Koronavirüs

Bilim Kurulu üyesi Prof. Dr. Özlü: Toplumsal bağışıklığın gelişmesi noktasından çok uzaktayız

"O nedenle tedbirleri elden asla bırakmayacağız"

04 Haziran 2020 08:40

Sağlık Bakanlığı Koronavirüs Bilim Kurulu üyesi Prof. Dr. Tevfik Özlü, "Toplumsal bağışıklığın gelişmesi noktasından çok uzaktayız. Toplumsal bağışıklığın oluşması için nüfusun en az yüzde 60’ının bu virüsle karşılaşmış olması gerekir. Oysa bu oran şu an çok düşük." dedi. 
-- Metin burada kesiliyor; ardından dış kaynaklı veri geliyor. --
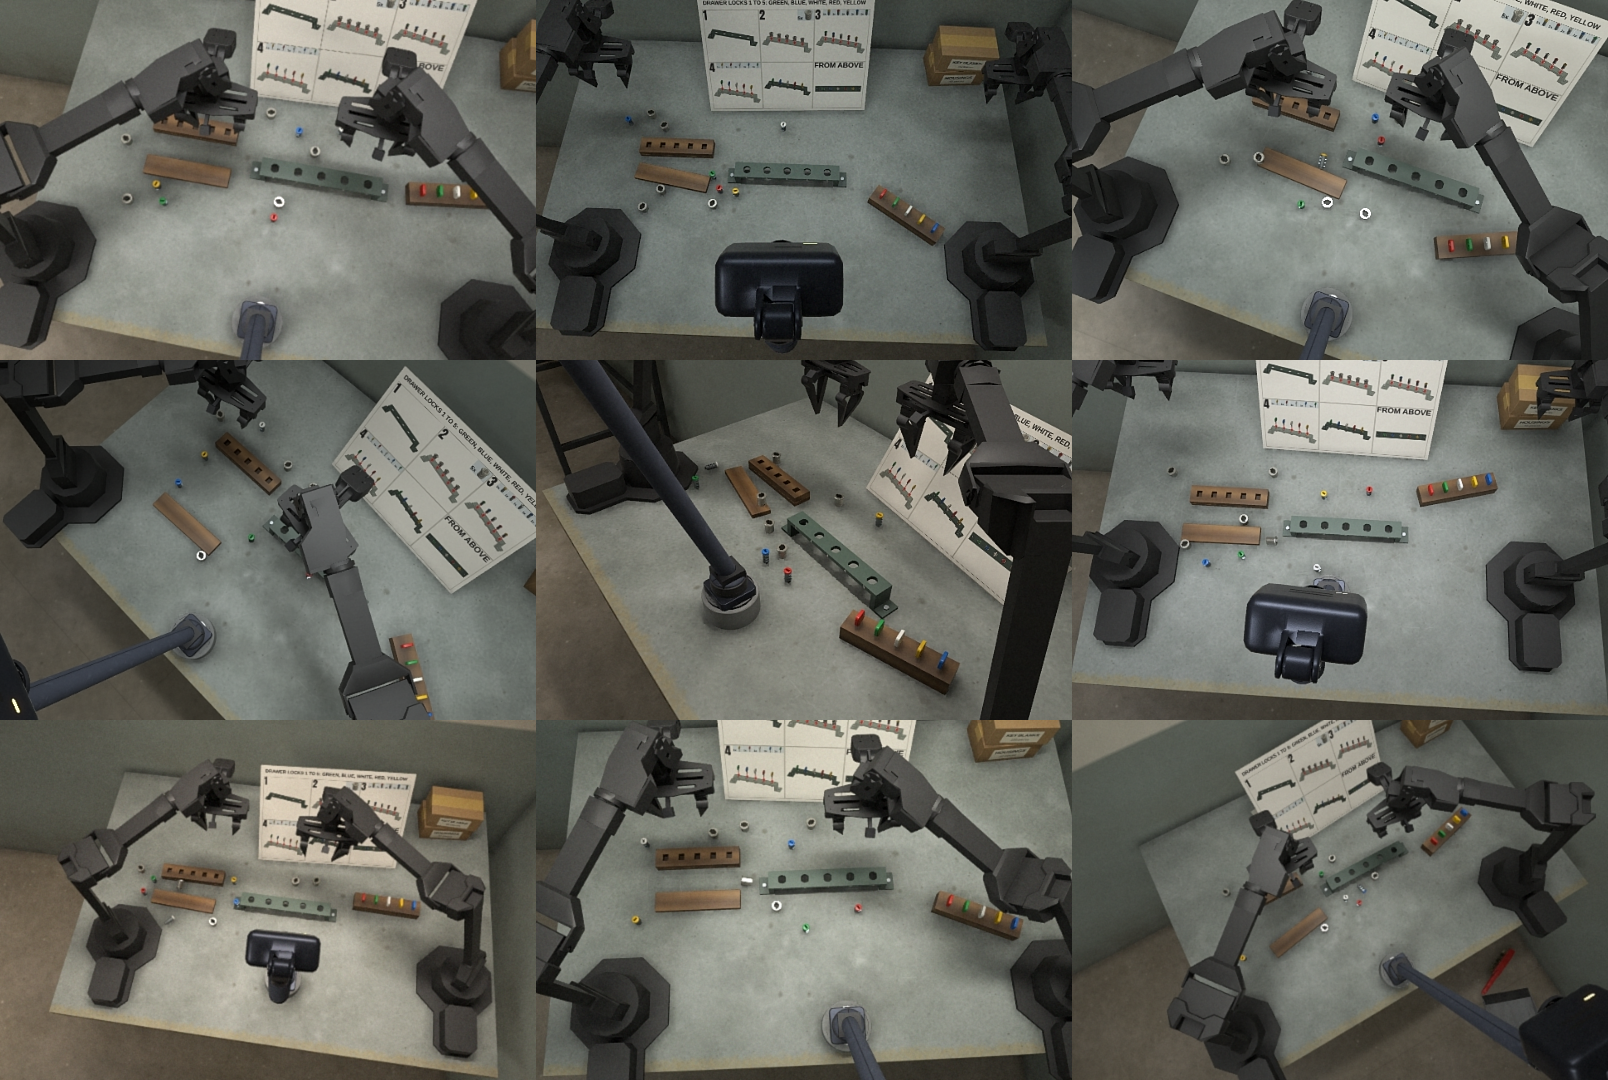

Hürriyet gazetesi yazarı Fulya Soybaş'a konuşan Özlü, kendisine en çok “Vaka sayıları önceden de bin civarlarındaydı, şimdi ne değişti de rahatladık?” sorusu yöneltildiğini söyledi.

Özlü, "Toplumsal bağışıklığın gelişmesi noktasından çok uzaktayız. “Toplumsal bağışıklığın oluşması için nüfusun en az yüzde 60’ının bu virüsle karşılaşmış olması gerekir. Oysa bu oran şu an çok düşük. Gebze’de yapılan PCR test çalışmalarına göre hayalet taşıyıcı sayısı binde 3.5. Dolayısıyla ‘Çok sayıda insan hastalığı geçirdi, bağışıklık kazandı’ gibi bir olasılığın gerçekte karşılığı yok. Başka ülkelerde yapılan antikor çalışmalarında da bu oran zaten yüzde 3 çıkıyor. O nedenle tedbirleri elden asla bırakmayacağız.” diye konuştu. 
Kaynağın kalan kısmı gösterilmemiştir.